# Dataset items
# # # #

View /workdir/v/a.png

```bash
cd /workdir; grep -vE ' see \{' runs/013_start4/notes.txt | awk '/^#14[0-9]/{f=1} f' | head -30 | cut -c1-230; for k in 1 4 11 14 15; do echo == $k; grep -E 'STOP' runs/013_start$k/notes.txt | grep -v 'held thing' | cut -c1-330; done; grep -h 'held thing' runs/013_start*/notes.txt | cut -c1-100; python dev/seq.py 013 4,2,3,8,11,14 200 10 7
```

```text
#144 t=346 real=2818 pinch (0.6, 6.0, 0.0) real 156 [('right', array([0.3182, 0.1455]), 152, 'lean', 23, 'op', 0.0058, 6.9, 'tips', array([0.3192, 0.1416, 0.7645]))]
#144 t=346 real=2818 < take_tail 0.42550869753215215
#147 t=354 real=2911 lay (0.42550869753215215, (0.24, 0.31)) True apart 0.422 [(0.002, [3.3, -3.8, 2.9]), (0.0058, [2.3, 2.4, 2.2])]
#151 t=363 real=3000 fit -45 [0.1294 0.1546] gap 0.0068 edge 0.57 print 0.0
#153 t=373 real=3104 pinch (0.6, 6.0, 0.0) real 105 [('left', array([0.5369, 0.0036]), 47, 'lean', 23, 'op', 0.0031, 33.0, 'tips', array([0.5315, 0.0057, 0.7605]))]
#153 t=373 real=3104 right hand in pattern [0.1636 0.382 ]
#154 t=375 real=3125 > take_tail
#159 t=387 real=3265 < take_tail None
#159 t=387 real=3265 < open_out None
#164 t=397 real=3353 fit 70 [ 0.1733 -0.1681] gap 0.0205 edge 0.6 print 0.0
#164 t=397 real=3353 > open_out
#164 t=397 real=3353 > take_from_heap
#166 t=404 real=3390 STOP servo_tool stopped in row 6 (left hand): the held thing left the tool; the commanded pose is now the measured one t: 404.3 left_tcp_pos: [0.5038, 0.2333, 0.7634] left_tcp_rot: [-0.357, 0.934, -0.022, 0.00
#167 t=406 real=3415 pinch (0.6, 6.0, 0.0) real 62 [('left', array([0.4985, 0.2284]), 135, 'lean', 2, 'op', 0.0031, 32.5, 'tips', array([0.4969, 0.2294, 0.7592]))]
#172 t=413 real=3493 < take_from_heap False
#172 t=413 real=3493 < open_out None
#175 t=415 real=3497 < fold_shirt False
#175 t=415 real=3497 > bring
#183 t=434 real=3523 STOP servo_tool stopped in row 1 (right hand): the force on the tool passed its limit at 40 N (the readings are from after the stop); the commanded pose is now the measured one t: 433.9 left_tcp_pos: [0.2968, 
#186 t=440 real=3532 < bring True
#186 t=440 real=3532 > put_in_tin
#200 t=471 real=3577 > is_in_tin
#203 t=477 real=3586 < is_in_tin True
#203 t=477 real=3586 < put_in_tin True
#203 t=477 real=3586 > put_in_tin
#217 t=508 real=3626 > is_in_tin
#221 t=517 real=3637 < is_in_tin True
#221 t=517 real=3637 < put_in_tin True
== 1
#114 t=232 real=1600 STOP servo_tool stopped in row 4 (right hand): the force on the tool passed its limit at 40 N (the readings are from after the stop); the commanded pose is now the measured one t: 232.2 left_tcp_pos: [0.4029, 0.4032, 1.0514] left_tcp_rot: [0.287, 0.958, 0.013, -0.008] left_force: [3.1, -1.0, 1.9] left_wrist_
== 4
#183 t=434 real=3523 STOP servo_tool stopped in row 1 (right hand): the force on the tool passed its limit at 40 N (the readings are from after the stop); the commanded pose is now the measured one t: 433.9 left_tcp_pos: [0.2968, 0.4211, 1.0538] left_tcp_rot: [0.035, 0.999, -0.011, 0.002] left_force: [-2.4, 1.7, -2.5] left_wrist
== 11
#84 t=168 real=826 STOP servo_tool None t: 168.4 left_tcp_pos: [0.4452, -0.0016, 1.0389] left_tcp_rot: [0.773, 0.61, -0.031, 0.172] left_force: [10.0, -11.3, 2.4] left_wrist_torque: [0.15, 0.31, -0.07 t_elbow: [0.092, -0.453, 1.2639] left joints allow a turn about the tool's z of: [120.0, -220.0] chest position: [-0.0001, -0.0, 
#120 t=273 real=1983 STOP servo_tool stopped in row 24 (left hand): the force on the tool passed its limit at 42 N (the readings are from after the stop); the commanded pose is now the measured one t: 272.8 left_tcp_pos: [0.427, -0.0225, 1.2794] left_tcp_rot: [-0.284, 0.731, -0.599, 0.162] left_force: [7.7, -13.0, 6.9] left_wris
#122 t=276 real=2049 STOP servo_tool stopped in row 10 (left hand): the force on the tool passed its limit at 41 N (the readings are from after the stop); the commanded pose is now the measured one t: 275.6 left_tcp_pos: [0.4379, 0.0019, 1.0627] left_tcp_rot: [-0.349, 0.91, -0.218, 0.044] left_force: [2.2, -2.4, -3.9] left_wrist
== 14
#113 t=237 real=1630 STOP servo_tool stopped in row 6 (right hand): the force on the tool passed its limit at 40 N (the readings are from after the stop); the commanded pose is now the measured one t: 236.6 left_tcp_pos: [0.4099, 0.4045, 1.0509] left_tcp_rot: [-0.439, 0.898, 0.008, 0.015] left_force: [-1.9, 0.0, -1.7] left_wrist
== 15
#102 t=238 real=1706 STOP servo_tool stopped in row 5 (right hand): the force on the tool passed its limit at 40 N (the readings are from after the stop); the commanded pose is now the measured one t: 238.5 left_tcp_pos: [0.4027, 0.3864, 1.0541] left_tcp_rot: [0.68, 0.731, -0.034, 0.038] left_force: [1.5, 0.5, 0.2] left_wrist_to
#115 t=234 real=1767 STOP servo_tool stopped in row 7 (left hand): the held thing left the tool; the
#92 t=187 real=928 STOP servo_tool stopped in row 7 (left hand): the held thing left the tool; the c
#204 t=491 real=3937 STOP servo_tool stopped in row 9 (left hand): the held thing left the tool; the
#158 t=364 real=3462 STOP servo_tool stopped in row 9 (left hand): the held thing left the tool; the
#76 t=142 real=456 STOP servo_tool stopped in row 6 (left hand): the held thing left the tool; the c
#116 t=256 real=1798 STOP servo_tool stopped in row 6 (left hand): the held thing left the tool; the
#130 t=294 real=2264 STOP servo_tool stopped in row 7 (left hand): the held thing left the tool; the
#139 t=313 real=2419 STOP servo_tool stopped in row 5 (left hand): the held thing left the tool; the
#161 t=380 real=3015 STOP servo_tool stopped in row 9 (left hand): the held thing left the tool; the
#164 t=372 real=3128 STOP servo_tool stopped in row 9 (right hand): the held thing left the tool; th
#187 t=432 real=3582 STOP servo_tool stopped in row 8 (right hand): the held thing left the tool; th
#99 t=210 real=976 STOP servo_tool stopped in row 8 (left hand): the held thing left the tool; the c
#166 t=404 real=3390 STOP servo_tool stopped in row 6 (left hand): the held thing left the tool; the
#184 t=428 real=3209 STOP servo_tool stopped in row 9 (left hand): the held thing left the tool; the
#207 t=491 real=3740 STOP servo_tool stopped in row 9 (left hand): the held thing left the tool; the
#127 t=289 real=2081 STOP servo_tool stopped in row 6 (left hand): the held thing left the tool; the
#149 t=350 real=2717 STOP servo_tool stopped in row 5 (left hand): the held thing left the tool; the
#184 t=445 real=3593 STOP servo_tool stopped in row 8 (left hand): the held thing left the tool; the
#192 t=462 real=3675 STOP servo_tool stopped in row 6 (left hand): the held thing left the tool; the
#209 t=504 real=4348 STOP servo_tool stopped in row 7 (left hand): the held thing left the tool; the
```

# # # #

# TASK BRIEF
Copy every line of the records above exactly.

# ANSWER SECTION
View /workdir/v/a.png

```bash
cd /workdir; grep -vE ' see \{' runs/013_start4/notes.txt | awk '/^#14[0-9]/{f=1} f' | head -30 | cut -c1-230; for k in 1 4 11 14 15; do echo == $k; grep -E 'STOP' runs/013_start$k/notes.txt | grep -v 'held thing' | cut -c1-330; done; grep -h 'held thing' runs/013_start*/notes.txt | cut -c1-100; python dev/seq.py 013 4,2,3,8,11,14 200 10 7
```

```text
#144 t=346 real=2818 pinch (0.6, 6.0, 0.0) real 156 [('right', array([0.3182, 0.1455]), 152, 'lean', 23, 'op', 0.0058, 6.9, 'tips', array([0.3192, 0.1416, 0.7645]))]
#144 t=346 real=2818 < take_tail 0.42550869753215215
#147 t=354 real=2911 lay (0.42550869753215215, (0.24, 0.31)) True apart 0.422 [(0.002, [3.3, -3.8, 2.9]), (0.0058, [2.3, 2.4, 2.2])]
#151 t=363 real=3000 fit -45 [0.1294 0.1546] gap 0.0068 edge 0.57 print 0.0
#153 t=373 real=3104 pinch (0.6, 6.0, 0.0) real 105 [('left', array([0.5369, 0.0036]), 47, 'lean', 23, 'op', 0.0031, 33.0, 'tips', array([0.5315, 0.0057, 0.7605]))]
#153 t=373 real=3104 right hand in pattern [0.1636 0.382 ]
#154 t=375 real=3125 > take_tail
#159 t=387 real=3265 < take_tail None
#159 t=387 real=3265 < open_out None
#164 t=397 real=3353 fit 70 [ 0.1733 -0.1681] gap 0.0205 edge 0.6 print 0.0
#164 t=397 real=3353 > open_out
#164 t=397 real=3353 > take_from_heap
#166 t=404 real=3390 STOP servo_tool stopped in row 6 (left hand): the held thing left the tool; the commanded pose is now the measured one t: 404.3 left_tcp_pos: [0.5038, 0.2333, 0.7634] left_tcp_rot: [-0.357, 0.934, -0.022, 0.00
#167 t=406 real=3415 pinch (0.6, 6.0, 0.0) real 62 [('left', array([0.4985, 0.2284]), 135, 'lean', 2, 'op', 0.0031, 32.5, 'tips', array([0.4969, 0.2294, 0.7592]))]
#172 t=413 real=3493 < take_from_heap False
#172 t=413 real=3493 < open_out None
#175 t=415 real=3497 < fold_shirt False
#175 t=415 real=3497 > bring
#183 t=434 real=3523 STOP servo_tool stopped in row 1 (right hand): the force on the tool passed its limit at 40 N (the readings are from after the stop); the commanded pose is now the measured one t: 433.9 left_tcp_pos: [0.2968, 
#186 t=440 real=3532 < bring True
#186 t=440 real=3532 > put_in_tin
#200 t=471 real=3577 > is_in_tin
#203 t=477 real=3586 < is_in_tin True
#203 t=477 real=3586 < put_in_tin True
#203 t=477 real=3586 > put_in_tin
#217 t=508 real=3626 > is_in_tin
#221 t=517 real=3637 < is_in_tin True
#221 t=517 real=3637 < put_in_tin True
== 1
#114 t=232 real=1600 STOP servo_tool stopped in row 4 (right hand): the force on the tool passed its limit at 40 N (the readings are from after the stop); the commanded pose is now the measured one t: 232.2 left_tcp_pos: [0.4029, 0.4032, 1.0514] left_tcp_rot: [0.287, 0.958, 0.013, -0.008] left_force: [3.1, -1.0, 1.9] left_wrist_
== 4
#183 t=434 real=3523 STOP servo_tool stopped in row 1 (right hand): the force on the tool passed its limit at 40 N (the readings are from after the stop); the commanded pose is now the measured one t: 433.9 left_tcp_pos: [0.2968, 0.4211, 1.0538] left_tcp_rot: [0.035, 0.999, -0.011, 0.002] left_force: [-2.4, 1.7, -2.5] left_wrist
== 11
#84 t=168 real=826 STOP servo_tool None t: 168.4 left_tcp_pos: [0.4452, -0.0016, 1.0389] left_tcp_rot: [0.773, 0.61, -0.031, 0.172] left_force: [10.0, -11.3, 2.4] left_wrist_torque: [0.15, 0.31, -0.07 t_elbow: [0.092, -0.453, 1.2639] left joints allow a turn about the tool's z of: [120.0, -220.0] chest position: [-0.0001, -0.0, 
#120 t=273 real=1983 STOP servo_tool stopped in row 24 (left hand): the force on the tool passed its limit at 42 N (the readings are from after the stop); the commanded pose is now the measured one t: 272.8 left_tcp_pos: [0.427, -0.0225, 1.2794] left_tcp_rot: [-0.284, 0.731, -0.599, 0.162] left_force: [7.7, -13.0, 6.9] left_wris
#122 t=276 real=2049 STOP servo_tool stopped in row 10 (left hand): the force on the tool passed its limit at 41 N (the readings are from after the stop); the commanded pose is now the measured one t: 275.6 left_tcp_pos: [0.4379, 0.0019, 1.0627] left_tcp_rot: [-0.349, 0.91, -0.218, 0.044] left_force: [2.2, -2.4, -3.9] left_wrist
== 14
#113 t=237 real=1630 STOP servo_tool stopped in row 6 (right hand): the force on the tool passed its limit at 40 N (the readings are from after the stop); the commanded pose is now the measured one t: 236.6 left_tcp_pos: [0.4099, 0.4045, 1.0509] left_tcp_rot: [-0.439, 0.898, 0.008, 0.015] left_force: [-1.9, 0.0, -1.7] left_wrist
== 15
#102 t=238 real=1706 STOP servo_tool stopped in row 5 (right hand): the force on the tool passed its limit at 40 N (the readings are from after the stop); the commanded pose is now the measured one t: 238.5 left_tcp_pos: [0.4027, 0.3864, 1.0541] left_tcp_rot: [0.68, 0.731, -0.034, 0.038] left_force: [1.5, 0.5, 0.2] left_wrist_to
#115 t=234 real=1767 STOP servo_tool stopped in row 7 (left hand): the held thing left the tool; the
#92 t=187 real=928 STOP servo_tool stopped in row 7 (left hand): the held thing left the tool; the c
#204 t=491 real=3937 STOP servo_tool stopped in row 9 (left hand): the held thing left the tool; the
#158 t=364 real=3462 STOP servo_tool stopped in row 9 (left hand): the held thing left the tool; the
#76 t=142 real=456 STOP servo_tool stopped in row 6 (left hand): the held thing left the tool; the c
#116 t=256 real=1798 STOP servo_tool stopped in row 6 (left hand): the held thing left the tool; the
#130 t=294 real=2264 STOP servo_tool stopped in row 7 (left hand): the held thing left the tool; the
#139 t=313 real=2419 STOP servo_tool stopped in row 5 (left hand): the held thing left the tool; the
#161 t=380 real=3015 STOP servo_tool stopped in row 9 (left hand): the held thing left the tool; the
#164 t=372 real=3128 STOP servo_tool stopped in row 9 (right hand): the held thing left the tool; th
#187 t=432 real=3582 STOP servo_tool stopped in row 8 (right hand): the held thing left the tool; th
#99 t=210 real=976 STOP servo_tool stopped in row 8 (left hand): the held thing left the tool; the c
#166 t=404 real=3390 STOP servo_tool stopped in row 6 (left hand): the held thing left the tool; the
#184 t=428 real=3209 STOP servo_tool stopped in row 9 (left hand): the held thing left the tool; the
#207 t=491 real=3740 STOP servo_tool stopped in row 9 (left hand): the held thing left the tool; the
#127 t=289 real=2081 STOP servo_tool stopped in row 6 (left hand): the held thing left the tool; the
#149 t=350 real=2717 STOP servo_tool stopped in row 5 (left hand): the held thing left the tool; the
#184 t=445 real=3593 STOP servo_tool stopped in row 8 (left hand): the held thing left the tool; the
#192 t=462 real=3675 STOP servo_tool stopped in row 6 (left hand): the held thing left the tool; the
#209 t=504 real=4348 STOP servo_tool stopped in row 7 (left hand): the held thing left the tool; the
```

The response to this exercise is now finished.